A healthy diet is not one branded plan — it's a long-term eating pattern. For most Indians, the goal is simply to shift toward more vegetables, fruits, pulses, whole grains, and moderate protein, while cutting refined carbs, sugar, salt, and deep-fried food.
What works long-term
- The Indian thali model, done well — ½ plate vegetables and dal, ¼ whole-grain roti/rice/millet, ¼ protein (eggs, fish, chicken, paneer, tofu, soya, sprouts), plus a bowl of curd and a fruit.
- DASH-style eating (lower salt, more vegetables/fruit/pulses/low-fat dairy) — proven to lower BP.
- Mediterranean-style adapted with Indian ingredients — olive or mustard oil, pulses, nuts, fish, vegetables, whole grains.
- Plant-forward eating — traditional vegetarian diets are healthy if B12, iron, and calcium are covered.

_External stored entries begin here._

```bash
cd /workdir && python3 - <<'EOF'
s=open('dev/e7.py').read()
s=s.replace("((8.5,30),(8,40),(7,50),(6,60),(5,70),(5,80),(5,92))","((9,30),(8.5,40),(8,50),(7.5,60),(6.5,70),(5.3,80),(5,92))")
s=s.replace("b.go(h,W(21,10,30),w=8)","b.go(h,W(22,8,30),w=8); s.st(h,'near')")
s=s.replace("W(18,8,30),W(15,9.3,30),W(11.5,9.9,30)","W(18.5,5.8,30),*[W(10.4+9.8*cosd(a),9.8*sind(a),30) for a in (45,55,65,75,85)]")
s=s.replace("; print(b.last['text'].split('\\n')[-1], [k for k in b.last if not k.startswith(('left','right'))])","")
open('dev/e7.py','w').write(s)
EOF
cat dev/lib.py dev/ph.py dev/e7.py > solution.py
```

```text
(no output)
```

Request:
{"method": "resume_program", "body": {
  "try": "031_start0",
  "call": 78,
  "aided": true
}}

- Any pattern that is sustainable, affordable, and shared with family.
What to be cautious about
- Crash diets, "GM diets", liquid-only detoxes, juice fasts — cause quick loss that is mostly water, almost always regained, and can miss vital nutrients.
- Very low-carb / keto diets — can work short-term for weight but are hard to sustain on an Indian diet, need medical supervision with diabetes or kidney disease.
- Anything promising 10 kg in a month.
- Commercial "slimming" powders and teas — several Indian brands have been flagged for steroid or hormone contamination.
Core principles
- More whole foods, fewer packaged foods.
- More fibre (pulses, vegetables, whole grains, millets).
- Less added sugar, salt, and fried/oily food.
- Adequate protein at every meal — most Indian diets are short on protein.
- Water as the default drink; limit sweetened beverages, packaged juices, and excess chai.
- Weight loss follows calorie deficit, but the quality of food still decides long-term health.